When you see someone going all in, lining up the tattoo appointment or repeated day-off station visits, honor what those actions signify. Maybe make a note to broach the topic of diversifying one’s identity investment in the name of resilience. After all, none of us know when our name will show up on the emergency demob list. 

Take a hard look at your relationship with being a firefighter. How much of your identity have you invested? Get to know yourself, dig in there and find out what makes you tic. What matters to you? What makes you matter? Where else can you contribute and commune? 

To find out you have to dig deep. But that’s not a problem. You have plenty of experience digging. 
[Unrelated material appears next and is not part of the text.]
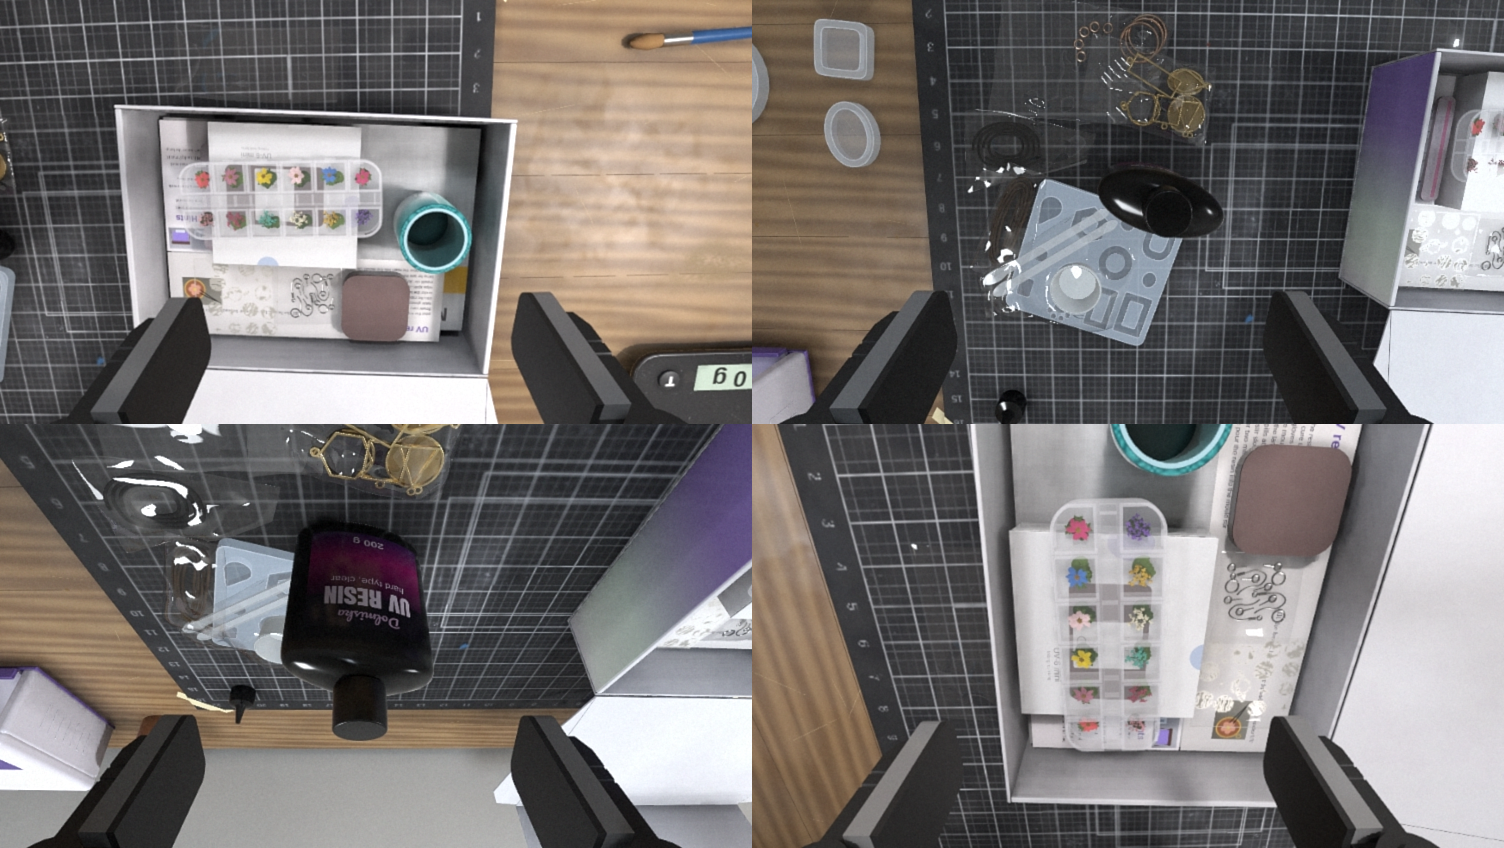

Get dirty, Tool-Swingers. 

3 thoughts on “What Makes You Matter?

  1. Another insightful article Travis.
    As a retiree of a 40+ seasons/years wildland fire career I was certainly guilty of putting in a lot of unpaid time. More so in the last 20 years than the first 20, but I don’t regret it. As the Aviation Training Program Manager for the Forest Service and course coordinator at both the geographic and national training centers I felt a duty to provide the best training possible for the folks in the field.
    The first 16 seasons were spent in fighting fire and dispatch in Idaho and Alaska, living in remote locations and spending most of my time with my crew and fellow firefighters, so we were all immersed in the culture 24/7. I had the winters off to go to college, ski and travel.
    The friendships developed throughout the years in fire still sustain me. The folks who had my back throughout those 40 years still have my back. The richness of long term relationships, the depth of love and understanding and the unspoken commitment of support are incalculable.
    Yes, develop outside interests, be there for family and other friends, allow time away from fire, and follow that adventurous spirit. Be aware that tribal mentality has dangerous drawbacks in addition to the positive aspects.
    But, from the long view, I am honored to have played my small part in wildland fire.

  2. I have noticed that this fusion of one’s personal identity with employment has made our particular workforce much easier to exploit as well. Oftentimes, overhead will use this identity piece as leverage to cajole wildland firefighters into performing unpaid work, taking on extra assignments, etc. In my experience, this “addiction” has almost turned into an expectation, and firefighters who do look at our line of employment as “just a job” are often met with sideways glances, if not outright hostility.